Если бы он только мог их пожалеть…

— Ты заманиваешь их, и они отдают, — уговаривала она. — Они же не знают, что делают!

— Пусть так, — холодно согласился Сын Тархи. — Но секрет в том, что они и не узнают, пока не отдадут самое ценное! Оценить что-либо правильно можно, только его лишившись. Это величайший урок для них, но в короткий миг его не усвоишь. Их глупость нуждается во времени. Я только хранитель.

— Во времени нуждается? На долгие-то годы?

— Они так далеки от своих Нитей, что долгие годы уйдут, прежде чем они заметят пропажу. А вот когда заметят, и хорошенько… тогда не будет желания терять это впредь.

— Ты еще благодетелем назовись! — волновалась Маритха, но как-то вяло, без огня.

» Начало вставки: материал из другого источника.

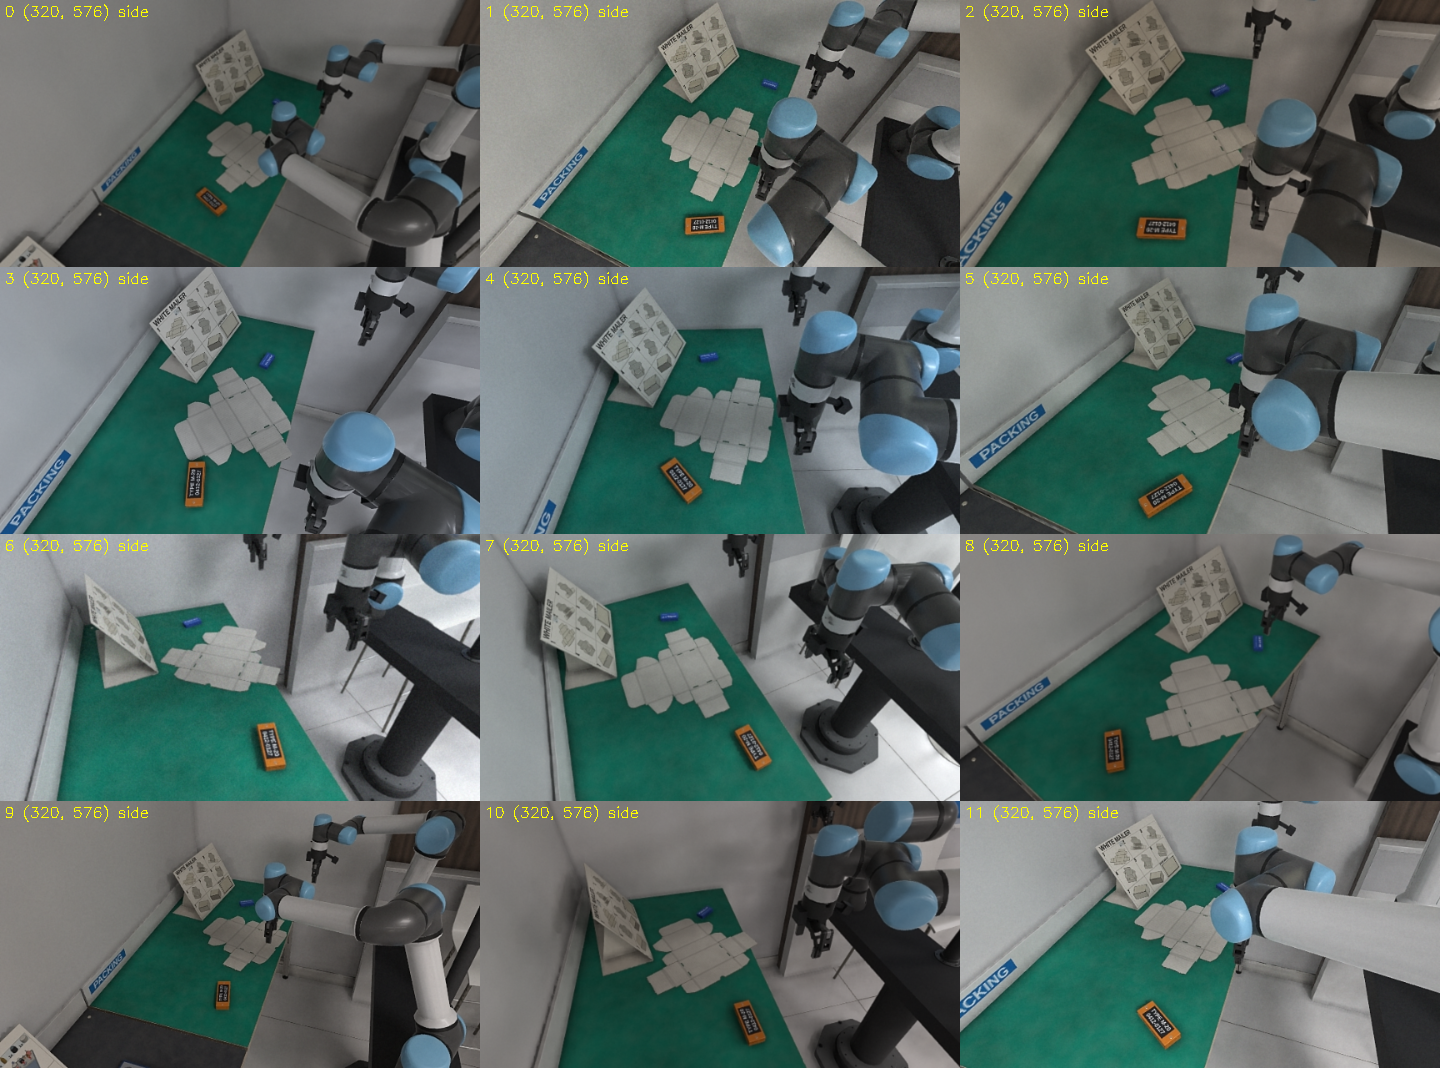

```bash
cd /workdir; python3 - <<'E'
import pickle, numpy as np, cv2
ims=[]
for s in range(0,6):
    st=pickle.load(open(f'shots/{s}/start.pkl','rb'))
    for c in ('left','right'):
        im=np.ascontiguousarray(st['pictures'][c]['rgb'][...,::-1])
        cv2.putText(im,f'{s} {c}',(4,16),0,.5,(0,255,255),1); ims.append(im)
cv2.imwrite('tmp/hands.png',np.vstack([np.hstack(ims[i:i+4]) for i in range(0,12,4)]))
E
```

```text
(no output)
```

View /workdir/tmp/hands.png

В его словах была правда. Малая малость правды, но она была.

— От того, как я назовусь, не изменятся ни они, ни я сам. Только мои деяния способны изменить их трусливые ленивые сердца. В определенной мере.

— Выходит, ты делаешь доброе дело! — съязвила девушка.

В нем все было неправильно, но правда была. Опустошающая и сжигающая. И от этого хуже всего.

— Не доброе. И не злое. Необходимое.

— Кому это необходимое? Так людей корежить… это же… — сквозь зубы процедила Маритха.

— Пойми, наконец: пока человека хорошенько не искорежишь, — холодно отозвался Сын Тархи, — он ничего не сможет. Никем не станет, даже собой. Не захочет.

— Ну и пусть! Его это дело! Не всем так, как ты…

Девушка осеклась. Когда-то он тоже был таким, как они. Она уж и забыла! А вот Аркаис про то хорошенько помнит. И знает куда больше, чем Маритха.

— Не всем, — согласился он. И тут же спросил: — Неужели я так тебе ненавистен?

Она захлебнулась холодным воздухом. Долго не могла откашляться.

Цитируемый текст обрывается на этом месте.